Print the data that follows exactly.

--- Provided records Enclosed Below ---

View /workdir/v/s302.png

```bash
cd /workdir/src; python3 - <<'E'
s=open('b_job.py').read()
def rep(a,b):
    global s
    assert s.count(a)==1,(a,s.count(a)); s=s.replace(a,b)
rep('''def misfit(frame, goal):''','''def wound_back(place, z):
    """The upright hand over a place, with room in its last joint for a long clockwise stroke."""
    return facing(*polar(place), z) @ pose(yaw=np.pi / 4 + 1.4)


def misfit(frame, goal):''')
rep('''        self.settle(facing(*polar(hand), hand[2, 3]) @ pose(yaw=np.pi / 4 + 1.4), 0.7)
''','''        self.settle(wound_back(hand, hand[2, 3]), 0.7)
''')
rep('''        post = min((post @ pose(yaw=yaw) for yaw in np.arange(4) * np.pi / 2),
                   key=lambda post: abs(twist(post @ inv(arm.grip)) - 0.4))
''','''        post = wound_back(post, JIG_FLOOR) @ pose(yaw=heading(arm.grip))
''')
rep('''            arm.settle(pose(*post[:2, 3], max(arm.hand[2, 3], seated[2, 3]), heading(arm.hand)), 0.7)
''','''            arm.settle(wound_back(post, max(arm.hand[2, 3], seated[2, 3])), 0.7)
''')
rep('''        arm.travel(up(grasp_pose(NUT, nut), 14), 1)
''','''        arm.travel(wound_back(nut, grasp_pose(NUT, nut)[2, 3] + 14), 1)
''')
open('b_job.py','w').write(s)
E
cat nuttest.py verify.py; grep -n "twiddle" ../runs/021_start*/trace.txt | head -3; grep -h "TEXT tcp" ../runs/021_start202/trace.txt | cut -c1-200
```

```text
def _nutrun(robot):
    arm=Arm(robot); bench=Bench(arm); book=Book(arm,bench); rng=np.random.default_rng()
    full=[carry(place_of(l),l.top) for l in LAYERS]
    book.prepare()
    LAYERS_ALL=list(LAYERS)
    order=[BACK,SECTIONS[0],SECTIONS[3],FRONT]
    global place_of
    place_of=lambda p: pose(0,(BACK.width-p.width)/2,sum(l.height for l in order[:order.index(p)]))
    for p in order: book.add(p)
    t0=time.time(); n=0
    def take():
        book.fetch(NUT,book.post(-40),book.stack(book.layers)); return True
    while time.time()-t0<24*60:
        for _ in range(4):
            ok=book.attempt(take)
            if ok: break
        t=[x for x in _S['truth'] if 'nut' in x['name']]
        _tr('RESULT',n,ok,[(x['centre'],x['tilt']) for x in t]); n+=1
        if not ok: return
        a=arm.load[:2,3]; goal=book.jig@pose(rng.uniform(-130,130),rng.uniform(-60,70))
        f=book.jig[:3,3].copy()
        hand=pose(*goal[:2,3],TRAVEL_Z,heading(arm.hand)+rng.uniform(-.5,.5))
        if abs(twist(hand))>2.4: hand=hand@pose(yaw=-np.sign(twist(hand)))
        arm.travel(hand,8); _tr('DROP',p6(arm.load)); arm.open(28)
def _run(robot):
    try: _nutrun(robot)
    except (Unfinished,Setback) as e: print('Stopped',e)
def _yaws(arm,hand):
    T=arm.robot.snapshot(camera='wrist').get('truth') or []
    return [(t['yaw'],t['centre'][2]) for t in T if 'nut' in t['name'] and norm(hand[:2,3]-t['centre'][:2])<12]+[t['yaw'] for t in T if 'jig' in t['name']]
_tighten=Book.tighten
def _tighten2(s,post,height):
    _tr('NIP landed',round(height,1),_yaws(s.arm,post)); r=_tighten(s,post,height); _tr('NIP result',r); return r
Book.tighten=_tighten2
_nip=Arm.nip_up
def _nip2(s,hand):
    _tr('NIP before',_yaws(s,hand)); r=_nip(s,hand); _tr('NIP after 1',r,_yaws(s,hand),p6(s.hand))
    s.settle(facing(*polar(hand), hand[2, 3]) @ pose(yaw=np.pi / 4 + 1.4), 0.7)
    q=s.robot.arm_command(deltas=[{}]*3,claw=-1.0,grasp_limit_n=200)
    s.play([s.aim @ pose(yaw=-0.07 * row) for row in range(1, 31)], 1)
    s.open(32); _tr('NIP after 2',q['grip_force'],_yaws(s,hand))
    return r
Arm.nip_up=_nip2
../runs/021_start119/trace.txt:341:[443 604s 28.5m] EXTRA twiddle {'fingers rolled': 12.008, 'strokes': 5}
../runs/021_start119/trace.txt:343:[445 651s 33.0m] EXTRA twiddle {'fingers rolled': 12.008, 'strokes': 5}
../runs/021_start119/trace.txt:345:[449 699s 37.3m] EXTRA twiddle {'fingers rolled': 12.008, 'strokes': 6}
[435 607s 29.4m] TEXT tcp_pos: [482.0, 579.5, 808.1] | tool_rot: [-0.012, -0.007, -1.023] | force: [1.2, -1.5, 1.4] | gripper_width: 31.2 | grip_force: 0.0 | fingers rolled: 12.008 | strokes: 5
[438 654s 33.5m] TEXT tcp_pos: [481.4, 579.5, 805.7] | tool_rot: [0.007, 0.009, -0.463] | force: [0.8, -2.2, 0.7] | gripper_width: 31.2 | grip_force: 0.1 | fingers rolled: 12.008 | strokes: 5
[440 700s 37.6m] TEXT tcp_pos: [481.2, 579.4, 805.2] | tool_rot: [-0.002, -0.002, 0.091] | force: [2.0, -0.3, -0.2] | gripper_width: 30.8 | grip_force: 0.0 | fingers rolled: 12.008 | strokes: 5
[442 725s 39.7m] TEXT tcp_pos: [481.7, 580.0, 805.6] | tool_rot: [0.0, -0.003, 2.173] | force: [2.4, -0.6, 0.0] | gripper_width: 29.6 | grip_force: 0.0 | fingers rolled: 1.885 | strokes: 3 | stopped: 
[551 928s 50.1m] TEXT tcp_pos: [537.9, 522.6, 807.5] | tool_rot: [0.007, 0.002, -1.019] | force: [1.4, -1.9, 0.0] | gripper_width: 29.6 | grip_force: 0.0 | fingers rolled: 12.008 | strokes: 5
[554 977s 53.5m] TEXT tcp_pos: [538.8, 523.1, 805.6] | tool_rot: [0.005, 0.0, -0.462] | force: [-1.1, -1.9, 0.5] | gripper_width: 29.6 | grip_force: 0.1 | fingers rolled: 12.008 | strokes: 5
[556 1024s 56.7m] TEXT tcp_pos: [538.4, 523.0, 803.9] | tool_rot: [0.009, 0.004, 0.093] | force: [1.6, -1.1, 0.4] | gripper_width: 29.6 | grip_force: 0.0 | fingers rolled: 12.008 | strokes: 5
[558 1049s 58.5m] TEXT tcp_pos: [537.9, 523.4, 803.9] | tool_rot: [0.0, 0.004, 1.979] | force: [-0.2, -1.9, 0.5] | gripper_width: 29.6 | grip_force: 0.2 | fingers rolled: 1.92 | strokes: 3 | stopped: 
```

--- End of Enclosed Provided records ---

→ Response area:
View /workdir/v/s302.png

```bash
cd /workdir/src; python3 - <<'E'
s=open('b_job.py').read()
def rep(a,b):
    global s
    assert s.count(a)==1,(a,s.count(a)); s=s.replace(a,b)
rep('''def misfit(frame, goal):''','''def wound_back(place, z):
    """The upright hand over a place, with room in its last joint for a long clockwise stroke."""
    return facing(*polar(place), z) @ pose(yaw=np.pi / 4 + 1.4)


def misfit(frame, goal):''')
rep('''        self.settle(facing(*polar(hand), hand[2, 3]) @ pose(yaw=np.pi / 4 + 1.4), 0.7)
''','''        self.settle(wound_back(hand, hand[2, 3]), 0.7)
''')
rep('''        post = min((post @ pose(yaw=yaw) for yaw in np.arange(4) * np.pi / 2),
                   key=lambda post: abs(twist(post @ inv(arm.grip)) - 0.4))
''','''        post = wound_back(post, JIG_FLOOR) @ pose(yaw=heading(arm.grip))
''')
rep('''            arm.settle(pose(*post[:2, 3], max(arm.hand[2, 3], seated[2, 3]), heading(arm.hand)), 0.7)
''','''            arm.settle(wound_back(post, max(arm.hand[2, 3], seated[2, 3])), 0.7)
''')
rep('''        arm.travel(up(grasp_pose(NUT, nut), 14), 1)
''','''        arm.travel(wound_back(nut, grasp_pose(NUT, nut)[2, 3] + 14), 1)
''')
open('b_job.py','w').write(s)
E
cat nuttest.py verify.py; grep -n "twiddle" ../runs/021_start*/trace.txt | head -3; grep -h "TEXT tcp" ../runs/021_start202/trace.txt | cut -c1-200
```

```text
def _nutrun(robot):
    arm=Arm(robot); bench=Bench(arm); book=Book(arm,bench); rng=np.random.default_rng()
    full=[carry(place_of(l),l.top) for l in LAYERS]
    book.prepare()
    LAYERS_ALL=list(LAYERS)
    order=[BACK,SECTIONS[0],SECTIONS[3],FRONT]
    global place_of
    place_of=lambda p: pose(0,(BACK.width-p.width)/2,sum(l.height for l in order[:order.index(p)]))
    for p in order: book.add(p)
    t0=time.time(); n=0
    def take():
        book.fetch(NUT,book.post(-40),book.stack(book.layers)); return True
    while time.time()-t0<24*60:
        for _ in range(4):
            ok=book.attempt(take)
            if ok: break
        t=[x for x in _S['truth'] if 'nut' in x['name']]
        _tr('RESULT',n,ok,[(x['centre'],x['tilt']) for x in t]); n+=1
        if not ok: return
        a=arm.load[:2,3]; goal=book.jig@pose(rng.uniform(-130,130),rng.uniform(-60,70))
        f=book.jig[:3,3].copy()
        hand=pose(*goal[:2,3],TRAVEL_Z,heading(arm.hand)+rng.uniform(-.5,.5))
        if abs(twist(hand))>2.4: hand=hand@pose(yaw=-np.sign(twist(hand)))
        arm.travel(hand,8); _tr('DROP',p6(arm.load)); arm.open(28)
def _run(robot):
    try: _nutrun(robot)
    except (Unfinished,Setback) as e: print('Stopped',e)
def _yaws(arm,hand):
    T=arm.robot.snapshot(camera='wrist').get('truth') or []
    return [(t['yaw'],t['centre'][2]) for t in T if 'nut' in t['name'] and norm(hand[:2,3]-t['centre'][:2])<12]+[t['yaw'] for t in T if 'jig' in t['name']]
_tighten=Book.tighten
def _tighten2(s,post,height):
    _tr('NIP landed',round(height,1),_yaws(s.arm,post)); r=_tighten(s,post,height); _tr('NIP result',r); return r
Book.tighten=_tighten2
_nip=Arm.nip_up
def _nip2(s,hand):
    _tr('NIP before',_yaws(s,hand)); r=_nip(s,hand); _tr('NIP after 1',r,_yaws(s,hand),p6(s.hand))
    s.settle(facing(*polar(hand), hand[2, 3]) @ pose(yaw=np.pi / 4 + 1.4), 0.7)
    q=s.robot.arm_command(deltas=[{}]*3,claw=-1.0,grasp_limit_n=200)
    s.play([s.aim @ pose(yaw=-0.07 * row) for row in range(1, 31)], 1)
    s.open(32); _tr('NIP after 2',q['grip_force'],_yaws(s,hand))
    return r
Arm.nip_up=_nip2
../runs/021_start119/trace.txt:341:[443 604s 28.5m] EXTRA twiddle {'fingers rolled': 12.008, 'strokes': 5}
../runs/021_start119/trace.txt:343:[445 651s 33.0m] EXTRA twiddle {'fingers rolled': 12.008, 'strokes': 5}
../runs/021_start119/trace.txt:345:[449 699s 37.3m] EXTRA twiddle {'fingers rolled': 12.008, 'strokes': 6}
[435 607s 29.4m] TEXT tcp_pos: [482.0, 579.5, 808.1] | tool_rot: [-0.012, -0.007, -1.023] | force: [1.2, -1.5, 1.4] | gripper_width: 31.2 | grip_force: 0.0 | fingers rolled: 12.008 | strokes: 5
[438 654s 33.5m] TEXT tcp_pos: [481.4, 579.5, 805.7] | tool_rot: [0.007, 0.009, -0.463] | force: [0.8, -2.2, 0.7] | gripper_width: 31.2 | grip_force: 0.1 | fingers rolled: 12.008 | strokes: 5
[440 700s 37.6m] TEXT tcp_pos: [481.2, 579.4, 805.2] | tool_rot: [-0.002, -0.002, 0.091] | force: [2.0, -0.3, -0.2] | gripper_width: 30.8 | grip_force: 0.0 | fingers rolled: 12.008 | strokes: 5
[442 725s 39.7m] TEXT tcp_pos: [481.7, 580.0, 805.6] | tool_rot: [0.0, -0.003, 2.173] | force: [2.4, -0.6, 0.0] | gripper_width: 29.6 | grip_force: 0.0 | fingers rolled: 1.885 | strokes: 3 | stopped: 
[551 928s 50.1m] TEXT tcp_pos: [537.9, 522.6, 807.5] | tool_rot: [0.007, 0.002, -1.019] | force: [1.4, -1.9, 0.0] | gripper_width: 29.6 | grip_force: 0.0 | fingers rolled: 12.008 | strokes: 5
[554 977s 53.5m] TEXT tcp_pos: [538.8, 523.1, 805.6] | tool_rot: [0.005, 0.0, -0.462] | force: [-1.1, -1.9, 0.5] | gripper_width: 29.6 | grip_force: 0.1 | fingers rolled: 12.008 | strokes: 5
[556 1024s 56.7m] TEXT tcp_pos: [538.4, 523.0, 803.9] | tool_rot: [0.009, 0.004, 0.093] | force: [1.6, -1.1, 0.4] | gripper_width: 29.6 | grip_force: 0.0 | fingers rolled: 12.008 | strokes: 5
[558 1049s 58.5m] TEXT tcp_pos: [537.9, 523.4, 803.9] | tool_rot: [0.0, 0.004, 1.979] | force: [-0.2, -1.9, 0.5] | gripper_width: 29.6 | grip_force: 0.2 | fingers rolled: 1.92 | strokes: 3 | stopped: 
```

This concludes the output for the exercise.